Collaborative Development:
– Encourage community contributions through hackathons, design competitions, and collaborative projects.
– Implement a review and approval process for community contributions to ensure quality and coherence.
6. Prototyping and Testing
Prototype Development:
– Develop and test multiple prototypes to refine designs.
– Use feedback from the community and real-world testing to improve the vehicles.
Safety and Compliance:
– Ensure prototypes meet safety standards and regulations for the target markets.
– Document compliance procedures and provide guidelines for testing and certification.
7. Production and Distribution
Manufacturing Partnerships:
– Form partnerships with manufacturers to produce vehicle components, kits and complete units.
– Explore decentralized manufacturing to enable local production and reduce shipping costs.
Distribution Network:
– Develop a distribution network that can handle orders and deliver vehicles efficiently.
– Consider partnerships with existing logistics companies and setting up regional distribution centres.
8. Support and Maintenance
User Support:
– Provide comprehensive documentation, including assembly guides, maintenance manuals, and troubleshooting tips.
– Set up a support system for users, including community forums and a helpdesk.
Spare Parts and Upgrades:
– Ensure availability of spare parts and upgrades.
– Encourage community-driven development of aftermarket parts and enhancements.
9. Funding and Sustainability
Crowdfunding and Grants:
– Launch crowdfunding campaigns to raise initial funds for development and production.

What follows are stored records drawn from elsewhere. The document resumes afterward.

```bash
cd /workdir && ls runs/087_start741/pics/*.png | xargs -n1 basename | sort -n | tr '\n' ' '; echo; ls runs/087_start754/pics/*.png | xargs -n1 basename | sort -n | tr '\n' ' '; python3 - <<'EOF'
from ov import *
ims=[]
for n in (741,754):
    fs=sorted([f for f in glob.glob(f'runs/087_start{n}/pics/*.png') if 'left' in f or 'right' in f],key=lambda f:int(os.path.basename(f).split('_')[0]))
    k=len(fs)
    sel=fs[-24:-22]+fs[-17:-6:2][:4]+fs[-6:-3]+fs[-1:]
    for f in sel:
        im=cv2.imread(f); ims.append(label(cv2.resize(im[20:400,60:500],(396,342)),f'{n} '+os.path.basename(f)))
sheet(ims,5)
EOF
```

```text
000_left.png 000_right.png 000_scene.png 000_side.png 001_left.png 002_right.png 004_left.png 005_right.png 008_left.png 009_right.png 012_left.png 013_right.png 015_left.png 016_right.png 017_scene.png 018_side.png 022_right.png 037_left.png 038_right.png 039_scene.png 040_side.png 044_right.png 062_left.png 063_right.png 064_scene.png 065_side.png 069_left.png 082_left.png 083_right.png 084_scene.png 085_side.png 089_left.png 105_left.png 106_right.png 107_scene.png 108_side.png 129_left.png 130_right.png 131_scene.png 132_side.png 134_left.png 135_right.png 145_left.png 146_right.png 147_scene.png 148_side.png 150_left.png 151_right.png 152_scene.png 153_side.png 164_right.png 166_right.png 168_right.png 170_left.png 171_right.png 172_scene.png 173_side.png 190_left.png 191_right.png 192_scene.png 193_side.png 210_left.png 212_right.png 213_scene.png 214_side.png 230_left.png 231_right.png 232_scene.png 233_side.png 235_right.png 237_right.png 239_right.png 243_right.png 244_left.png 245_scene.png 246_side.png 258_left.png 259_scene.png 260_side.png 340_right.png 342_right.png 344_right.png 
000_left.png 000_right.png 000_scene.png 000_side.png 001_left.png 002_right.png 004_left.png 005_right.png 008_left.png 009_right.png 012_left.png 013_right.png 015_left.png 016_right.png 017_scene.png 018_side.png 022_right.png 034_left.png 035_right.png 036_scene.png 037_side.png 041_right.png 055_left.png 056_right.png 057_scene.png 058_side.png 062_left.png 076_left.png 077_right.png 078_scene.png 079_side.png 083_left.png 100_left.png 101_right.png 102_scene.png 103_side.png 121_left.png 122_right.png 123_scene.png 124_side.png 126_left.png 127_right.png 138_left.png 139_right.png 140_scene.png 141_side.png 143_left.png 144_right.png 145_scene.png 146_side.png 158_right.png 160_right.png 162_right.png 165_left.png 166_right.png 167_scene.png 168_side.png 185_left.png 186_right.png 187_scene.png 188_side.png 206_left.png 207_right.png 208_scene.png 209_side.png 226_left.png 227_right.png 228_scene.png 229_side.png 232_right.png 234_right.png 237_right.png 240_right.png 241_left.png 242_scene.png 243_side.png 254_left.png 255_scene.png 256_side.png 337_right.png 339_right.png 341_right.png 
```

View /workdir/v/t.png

– Apply for grants from governmental and non-governmental organizations supporting sustainable transportation.
Business Model:
– Develop a sustainable business model, such as offering premium versions or kits, licensing manufacturing rights, or providing consulting services.
10. Continuous Improvement and Expansion
Feedback Loop:
– Implement a continuous feedback loop to gather user experiences and data for ongoing improvement.
– Regularly update designs and documentation based on feedback and technological advancements.
Expansion:
– Explore opportunities to expand the platform to include other types of vehicles or new markets.
– Keep the platform adaptable to incorporate future technologies and innovations.